Всего два месяца назад меня и Митю Загороднего провожали в военное училище. Уже третьи сутки полыхала война. На вокзал пришли девочки из нашего класса и Надежда Дмитриевна Лыщинская, наша учительница по литературе, наш классный руководитель в Буденновском педучилище. Настроение у меня было приподнятое, хотя было беспокойно, как перед трудным экзаменом.

Поезд тронулся, и сразу же, как прощальный подарок от города, по перрону пролетел вихрь, засасывая пыль и мусор. Под ложечкой у меня защемило: тогда я не чувствовал сердца; я впервые понял, как дорог мне наш пыльный степной городок, в котором с весны до поздней осени по сухим пыльным улицам, на которых росли редкие акации, а в малопроезжих местах — лебеда и полынь, гуляли мощные вихри. Частые пыльные бури в летнее время напрочь застилали небо и солнце плотным туманом из мелкой-мелкой, как мука, всюду проникающей пыли.
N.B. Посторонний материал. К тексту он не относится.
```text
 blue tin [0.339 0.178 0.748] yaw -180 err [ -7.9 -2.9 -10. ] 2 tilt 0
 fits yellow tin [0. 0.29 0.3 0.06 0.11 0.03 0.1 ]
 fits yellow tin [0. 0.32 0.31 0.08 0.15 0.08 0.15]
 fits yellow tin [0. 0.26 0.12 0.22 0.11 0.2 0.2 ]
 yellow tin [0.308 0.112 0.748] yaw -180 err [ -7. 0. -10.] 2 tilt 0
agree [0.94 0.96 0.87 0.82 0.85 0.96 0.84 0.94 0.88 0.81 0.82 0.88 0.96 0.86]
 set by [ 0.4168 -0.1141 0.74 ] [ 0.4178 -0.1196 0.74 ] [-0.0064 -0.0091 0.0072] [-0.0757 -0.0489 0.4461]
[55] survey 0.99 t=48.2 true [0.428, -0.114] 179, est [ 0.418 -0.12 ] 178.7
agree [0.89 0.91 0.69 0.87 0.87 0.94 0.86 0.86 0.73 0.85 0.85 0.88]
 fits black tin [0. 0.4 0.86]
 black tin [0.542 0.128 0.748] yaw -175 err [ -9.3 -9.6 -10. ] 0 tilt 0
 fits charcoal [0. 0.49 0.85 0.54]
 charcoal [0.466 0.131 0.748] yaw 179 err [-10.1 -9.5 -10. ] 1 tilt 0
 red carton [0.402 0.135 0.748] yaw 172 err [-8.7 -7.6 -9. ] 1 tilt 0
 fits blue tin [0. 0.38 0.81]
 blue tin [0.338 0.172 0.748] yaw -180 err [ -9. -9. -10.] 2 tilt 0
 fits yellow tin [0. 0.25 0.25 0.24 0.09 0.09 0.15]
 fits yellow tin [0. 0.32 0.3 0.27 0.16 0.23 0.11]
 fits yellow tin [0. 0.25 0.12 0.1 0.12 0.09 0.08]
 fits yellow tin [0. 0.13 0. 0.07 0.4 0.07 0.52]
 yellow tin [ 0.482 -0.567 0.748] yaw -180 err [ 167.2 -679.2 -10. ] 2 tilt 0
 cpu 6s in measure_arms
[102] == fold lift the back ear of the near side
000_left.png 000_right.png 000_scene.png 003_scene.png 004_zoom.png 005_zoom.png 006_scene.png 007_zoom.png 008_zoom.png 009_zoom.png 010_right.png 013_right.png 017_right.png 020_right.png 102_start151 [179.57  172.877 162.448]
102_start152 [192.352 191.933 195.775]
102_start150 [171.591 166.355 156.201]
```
—   Прощай, Буденновск — Карабагла! Доведется ли нам еще увидеться? — грустно сказал Митя. Мы стояли рядом у одного окна, за которым пробегали маленькие саманные домишки, крытые камышом и черепицей.

— Увидимся. Куда он от нас денется? — беззаботно сказал я.

До меня не доходил весь трагизм войны, я был в плену предвоенной пропаганды, что врага разобьем «малой кровью, могучим ударом».

Заявление о направлении нас в Сумское артиллерийское училище мы подали еще в начале года и надеялись осенью надеть манившую нас военную форму. Война, начавшаяся ночью, когда мы беззаботно танцевали на выпускном вечере педучилища, ускорила наш отъезд.

Многие мои товарищи, старшие по возрасту, к этому сроку уже окончили военные училища или учились в них. В предвоенное время открывались новые военные училища, делались дополнительные наборы в старые; настойчиво ходили разговоры о скорой войне с фашистской Германией. Я не мог стоять в стороне — тоже рвался стать военным, но меня не брали: к началу войны мне исполнилось только семнадцать лет и семь месяцев. Митя был чуть старше. Теперь настал наш черед.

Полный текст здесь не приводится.